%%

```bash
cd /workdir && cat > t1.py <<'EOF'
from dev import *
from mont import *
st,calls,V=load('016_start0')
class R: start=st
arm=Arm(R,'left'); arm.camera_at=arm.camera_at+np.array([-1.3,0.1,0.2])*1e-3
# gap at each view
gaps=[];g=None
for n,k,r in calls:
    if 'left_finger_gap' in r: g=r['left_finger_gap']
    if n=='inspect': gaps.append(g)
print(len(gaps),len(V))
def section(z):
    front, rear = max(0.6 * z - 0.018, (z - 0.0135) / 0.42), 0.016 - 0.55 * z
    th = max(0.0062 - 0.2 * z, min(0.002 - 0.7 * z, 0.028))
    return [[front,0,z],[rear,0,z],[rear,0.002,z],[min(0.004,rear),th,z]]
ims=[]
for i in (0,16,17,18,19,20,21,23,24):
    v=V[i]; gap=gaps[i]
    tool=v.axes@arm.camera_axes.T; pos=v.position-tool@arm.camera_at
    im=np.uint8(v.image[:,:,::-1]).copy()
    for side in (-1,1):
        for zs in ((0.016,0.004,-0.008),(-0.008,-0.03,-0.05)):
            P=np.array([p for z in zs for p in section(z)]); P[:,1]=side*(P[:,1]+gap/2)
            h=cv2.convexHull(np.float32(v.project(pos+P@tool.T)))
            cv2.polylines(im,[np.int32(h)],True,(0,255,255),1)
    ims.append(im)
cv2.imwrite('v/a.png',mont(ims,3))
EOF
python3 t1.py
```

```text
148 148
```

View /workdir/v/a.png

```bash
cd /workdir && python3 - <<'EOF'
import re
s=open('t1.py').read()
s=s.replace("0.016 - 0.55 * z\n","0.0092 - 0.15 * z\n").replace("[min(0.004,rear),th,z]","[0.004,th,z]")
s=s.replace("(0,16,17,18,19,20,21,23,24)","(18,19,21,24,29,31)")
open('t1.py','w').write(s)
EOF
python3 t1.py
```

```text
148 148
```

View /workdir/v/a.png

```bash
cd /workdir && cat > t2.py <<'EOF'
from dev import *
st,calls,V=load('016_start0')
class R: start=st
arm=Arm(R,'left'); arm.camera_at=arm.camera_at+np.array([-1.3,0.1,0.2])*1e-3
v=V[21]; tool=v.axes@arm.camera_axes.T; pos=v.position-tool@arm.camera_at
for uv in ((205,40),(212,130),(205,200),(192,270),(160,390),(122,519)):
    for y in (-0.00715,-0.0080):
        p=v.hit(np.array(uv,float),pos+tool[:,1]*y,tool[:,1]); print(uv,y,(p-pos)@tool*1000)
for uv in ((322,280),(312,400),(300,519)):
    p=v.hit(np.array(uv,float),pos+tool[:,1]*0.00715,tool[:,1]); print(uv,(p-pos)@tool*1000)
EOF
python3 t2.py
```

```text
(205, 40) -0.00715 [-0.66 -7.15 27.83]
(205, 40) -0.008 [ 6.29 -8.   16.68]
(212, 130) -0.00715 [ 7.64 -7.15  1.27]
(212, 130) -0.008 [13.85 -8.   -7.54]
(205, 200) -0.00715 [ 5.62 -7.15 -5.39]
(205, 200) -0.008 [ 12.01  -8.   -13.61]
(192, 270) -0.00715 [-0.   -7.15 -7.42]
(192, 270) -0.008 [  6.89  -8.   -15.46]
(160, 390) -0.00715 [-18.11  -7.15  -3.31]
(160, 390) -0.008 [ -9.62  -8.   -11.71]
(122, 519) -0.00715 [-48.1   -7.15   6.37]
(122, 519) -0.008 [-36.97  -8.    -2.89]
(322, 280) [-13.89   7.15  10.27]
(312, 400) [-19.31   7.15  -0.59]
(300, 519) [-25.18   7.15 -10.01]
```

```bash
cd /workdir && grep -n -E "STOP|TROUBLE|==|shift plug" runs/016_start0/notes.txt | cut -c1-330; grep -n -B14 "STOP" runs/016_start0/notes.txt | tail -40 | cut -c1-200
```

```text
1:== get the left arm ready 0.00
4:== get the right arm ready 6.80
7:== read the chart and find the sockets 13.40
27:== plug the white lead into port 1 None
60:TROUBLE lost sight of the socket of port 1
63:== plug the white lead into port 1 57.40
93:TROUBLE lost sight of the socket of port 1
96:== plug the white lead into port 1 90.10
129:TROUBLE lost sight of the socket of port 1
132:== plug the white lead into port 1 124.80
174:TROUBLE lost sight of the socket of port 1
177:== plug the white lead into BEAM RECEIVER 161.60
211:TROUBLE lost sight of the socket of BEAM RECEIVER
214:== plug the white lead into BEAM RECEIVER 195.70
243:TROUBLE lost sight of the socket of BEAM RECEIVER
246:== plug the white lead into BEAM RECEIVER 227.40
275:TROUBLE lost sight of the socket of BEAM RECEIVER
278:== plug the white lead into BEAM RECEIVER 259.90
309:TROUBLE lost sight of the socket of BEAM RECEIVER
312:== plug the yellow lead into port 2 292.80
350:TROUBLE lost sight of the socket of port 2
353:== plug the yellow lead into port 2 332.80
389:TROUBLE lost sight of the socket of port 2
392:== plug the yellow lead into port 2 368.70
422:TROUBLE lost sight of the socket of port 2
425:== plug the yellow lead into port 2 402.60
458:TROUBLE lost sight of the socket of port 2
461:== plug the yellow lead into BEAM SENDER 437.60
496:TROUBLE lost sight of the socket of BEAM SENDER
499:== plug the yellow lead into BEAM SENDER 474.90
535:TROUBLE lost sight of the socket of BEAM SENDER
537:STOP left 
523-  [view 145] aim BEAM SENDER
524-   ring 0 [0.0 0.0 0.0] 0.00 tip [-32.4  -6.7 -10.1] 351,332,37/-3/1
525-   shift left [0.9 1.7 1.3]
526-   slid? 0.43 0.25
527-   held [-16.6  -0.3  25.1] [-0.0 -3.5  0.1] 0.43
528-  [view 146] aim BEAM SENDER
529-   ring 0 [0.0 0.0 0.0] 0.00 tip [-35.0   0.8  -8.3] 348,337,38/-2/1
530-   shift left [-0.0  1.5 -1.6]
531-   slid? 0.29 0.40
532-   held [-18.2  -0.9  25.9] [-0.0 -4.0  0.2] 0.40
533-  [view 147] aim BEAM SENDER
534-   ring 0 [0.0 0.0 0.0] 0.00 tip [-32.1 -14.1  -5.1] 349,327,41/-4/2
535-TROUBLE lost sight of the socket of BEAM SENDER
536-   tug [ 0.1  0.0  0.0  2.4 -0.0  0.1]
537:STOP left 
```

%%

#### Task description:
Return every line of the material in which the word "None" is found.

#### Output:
gaps=[];g=None
27:== plug the white lead into port 1 None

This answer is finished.